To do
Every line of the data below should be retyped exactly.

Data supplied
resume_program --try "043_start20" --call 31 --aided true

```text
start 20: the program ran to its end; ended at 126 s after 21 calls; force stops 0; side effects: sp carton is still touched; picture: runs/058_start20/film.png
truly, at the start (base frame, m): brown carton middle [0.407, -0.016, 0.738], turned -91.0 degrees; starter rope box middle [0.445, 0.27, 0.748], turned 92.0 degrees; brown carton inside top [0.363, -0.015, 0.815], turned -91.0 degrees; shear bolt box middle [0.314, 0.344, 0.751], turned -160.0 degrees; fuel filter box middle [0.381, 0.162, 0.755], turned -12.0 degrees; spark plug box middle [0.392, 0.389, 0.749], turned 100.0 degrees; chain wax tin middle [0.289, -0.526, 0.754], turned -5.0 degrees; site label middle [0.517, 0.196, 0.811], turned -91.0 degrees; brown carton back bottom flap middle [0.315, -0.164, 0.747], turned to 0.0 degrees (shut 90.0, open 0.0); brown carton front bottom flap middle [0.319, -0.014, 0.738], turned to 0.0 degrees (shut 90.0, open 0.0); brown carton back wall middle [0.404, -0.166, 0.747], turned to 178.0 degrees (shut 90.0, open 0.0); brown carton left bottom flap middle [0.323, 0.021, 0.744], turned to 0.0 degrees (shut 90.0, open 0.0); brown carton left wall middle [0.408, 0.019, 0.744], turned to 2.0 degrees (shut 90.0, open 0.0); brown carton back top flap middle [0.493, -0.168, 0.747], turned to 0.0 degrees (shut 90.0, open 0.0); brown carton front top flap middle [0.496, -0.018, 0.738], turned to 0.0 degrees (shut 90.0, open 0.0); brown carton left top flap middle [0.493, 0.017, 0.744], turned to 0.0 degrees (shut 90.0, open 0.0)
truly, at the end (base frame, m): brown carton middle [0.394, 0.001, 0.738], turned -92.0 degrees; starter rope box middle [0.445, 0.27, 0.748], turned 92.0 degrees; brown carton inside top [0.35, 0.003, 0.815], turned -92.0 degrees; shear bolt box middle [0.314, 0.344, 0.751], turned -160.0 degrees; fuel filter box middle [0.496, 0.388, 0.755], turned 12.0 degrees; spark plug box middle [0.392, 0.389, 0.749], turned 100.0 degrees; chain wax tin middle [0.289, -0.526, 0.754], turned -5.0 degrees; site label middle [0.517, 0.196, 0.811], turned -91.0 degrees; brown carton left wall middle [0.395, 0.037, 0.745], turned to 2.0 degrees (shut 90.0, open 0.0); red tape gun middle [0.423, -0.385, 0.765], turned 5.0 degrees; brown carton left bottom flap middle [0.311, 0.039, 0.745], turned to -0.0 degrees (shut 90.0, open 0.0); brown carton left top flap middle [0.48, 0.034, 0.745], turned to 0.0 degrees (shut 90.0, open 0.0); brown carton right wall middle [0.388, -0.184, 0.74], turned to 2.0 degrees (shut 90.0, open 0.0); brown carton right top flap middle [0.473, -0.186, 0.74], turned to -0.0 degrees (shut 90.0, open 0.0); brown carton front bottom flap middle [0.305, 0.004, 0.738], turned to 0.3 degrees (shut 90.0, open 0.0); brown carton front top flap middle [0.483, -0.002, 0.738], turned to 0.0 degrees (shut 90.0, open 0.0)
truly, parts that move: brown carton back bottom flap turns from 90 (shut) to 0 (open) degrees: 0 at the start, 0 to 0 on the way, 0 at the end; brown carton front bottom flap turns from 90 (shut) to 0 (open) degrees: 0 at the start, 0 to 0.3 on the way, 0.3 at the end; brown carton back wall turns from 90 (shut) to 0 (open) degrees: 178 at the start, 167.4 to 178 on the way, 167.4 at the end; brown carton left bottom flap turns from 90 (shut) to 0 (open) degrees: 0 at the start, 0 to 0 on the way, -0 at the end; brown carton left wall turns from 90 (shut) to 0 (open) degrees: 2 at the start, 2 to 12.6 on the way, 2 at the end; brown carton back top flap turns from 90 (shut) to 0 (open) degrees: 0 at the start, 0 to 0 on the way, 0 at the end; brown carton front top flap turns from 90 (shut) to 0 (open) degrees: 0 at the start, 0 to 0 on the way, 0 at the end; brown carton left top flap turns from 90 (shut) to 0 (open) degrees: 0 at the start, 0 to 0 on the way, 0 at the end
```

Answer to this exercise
resume_program --try "043_start20" --call 31 --aided true

```text
start 20: the program ran to its end; ended at 126 s after 21 calls; force stops 0; side effects: sp carton is still touched; picture: runs/058_start20/film.png
truly, at the start (base frame, m): brown carton middle [0.407, -0.016, 0.738], turned -91.0 degrees; starter rope box middle [0.445, 0.27, 0.748], turned 92.0 degrees; brown carton inside top [0.363, -0.015, 0.815], turned -91.0 degrees; shear bolt box middle [0.314, 0.344, 0.751], turned -160.0 degrees; fuel filter box middle [0.381, 0.162, 0.755], turned -12.0 degrees; spark plug box middle [0.392, 0.389, 0.749], turned 100.0 degrees; chain wax tin middle [0.289, -0.526, 0.754], turned -5.0 degrees; site label middle [0.517, 0.196, 0.811], turned -91.0 degrees; brown carton back bottom flap middle [0.315, -0.164, 0.747], turned to 0.0 degrees (shut 90.0, open 0.0); brown carton front bottom flap middle [0.319, -0.014, 0.738], turned to 0.0 degrees (shut 90.0, open 0.0); brown carton back wall middle [0.404, -0.166, 0.747], turned to 178.0 degrees (shut 90.0, open 0.0); brown carton left bottom flap middle [0.323, 0.021, 0.744], turned to 0.0 degrees (shut 90.0, open 0.0); brown carton left wall middle [0.408, 0.019, 0.744], turned to 2.0 degrees (shut 90.0, open 0.0); brown carton back top flap middle [0.493, -0.168, 0.747], turned to 0.0 degrees (shut 90.0, open 0.0); brown carton front top flap middle [0.496, -0.018, 0.738], turned to 0.0 degrees (shut 90.0, open 0.0); brown carton left top flap middle [0.493, 0.017, 0.744], turned to 0.0 degrees (shut 90.0, open 0.0)
truly, at the end (base frame, m): brown carton middle [0.394, 0.001, 0.738], turned -92.0 degrees; starter rope box middle [0.445, 0.27, 0.748], turned 92.0 degrees; brown carton inside top [0.35, 0.003, 0.815], turned -92.0 degrees; shear bolt box middle [0.314, 0.344, 0.751], turned -160.0 degrees; fuel filter box middle [0.496, 0.388, 0.755], turned 12.0 degrees; spark plug box middle [0.392, 0.389, 0.749], turned 100.0 degrees; chain wax tin middle [0.289, -0.526, 0.754], turned -5.0 degrees; site label middle [0.517, 0.196, 0.811], turned -91.0 degrees; brown carton left wall middle [0.395, 0.037, 0.745], turned to 2.0 degrees (shut 90.0, open 0.0); red tape gun middle [0.423, -0.385, 0.765], turned 5.0 degrees; brown carton left bottom flap middle [0.311, 0.039, 0.745], turned to -0.0 degrees (shut 90.0, open 0.0); brown carton left top flap middle [0.48, 0.034, 0.745], turned to 0.0 degrees (shut 90.0, open 0.0); brown carton right wall middle [0.388, -0.184, 0.74], turned to 2.0 degrees (shut 90.0, open 0.0); brown carton right top flap middle [0.473, -0.186, 0.74], turned to -0.0 degrees (shut 90.0, open 0.0); brown carton front bottom flap middle [0.305, 0.004, 0.738], turned to 0.3 degrees (shut 90.0, open 0.0); brown carton front top flap middle [0.483, -0.002, 0.738], turned to 0.0 degrees (shut 90.0, open 0.0)
truly, parts that move: brown carton back bottom flap turns from 90 (shut) to 0 (open) degrees: 0 at the start, 0 to 0 on the way, 0 at the end; brown carton front bottom flap turns from 90 (shut) to 0 (open) degrees: 0 at the start, 0 to 0.3 on the way, 0.3 at the end; brown carton back wall turns from 90 (shut) to 0 (open) degrees: 178 at the start, 167.4 to 178 on the way, 167.4 at the end; brown carton left bottom flap turns from 90 (shut) to 0 (open) degrees: 0 at the start, 0 to 0 on the way, -0 at the end; brown carton left wall turns from 90 (shut) to 0 (open) degrees: 2 at the start, 2 to 12.6 on the way, 2 at the end; brown carton back top flap turns from 90 (shut) to 0 (open) degrees: 0 at the start, 0 to 0 on the way, 0 at the end; brown carton front top flap turns from 90 (shut) to 0 (open) degrees: 0 at the start, 0 to 0 on the way, 0 at the end; brown carton left top flap turns from 90 (shut) to 0 (open) degrees: 0 at the start, 0 to 0 on the way, 0 at the end
```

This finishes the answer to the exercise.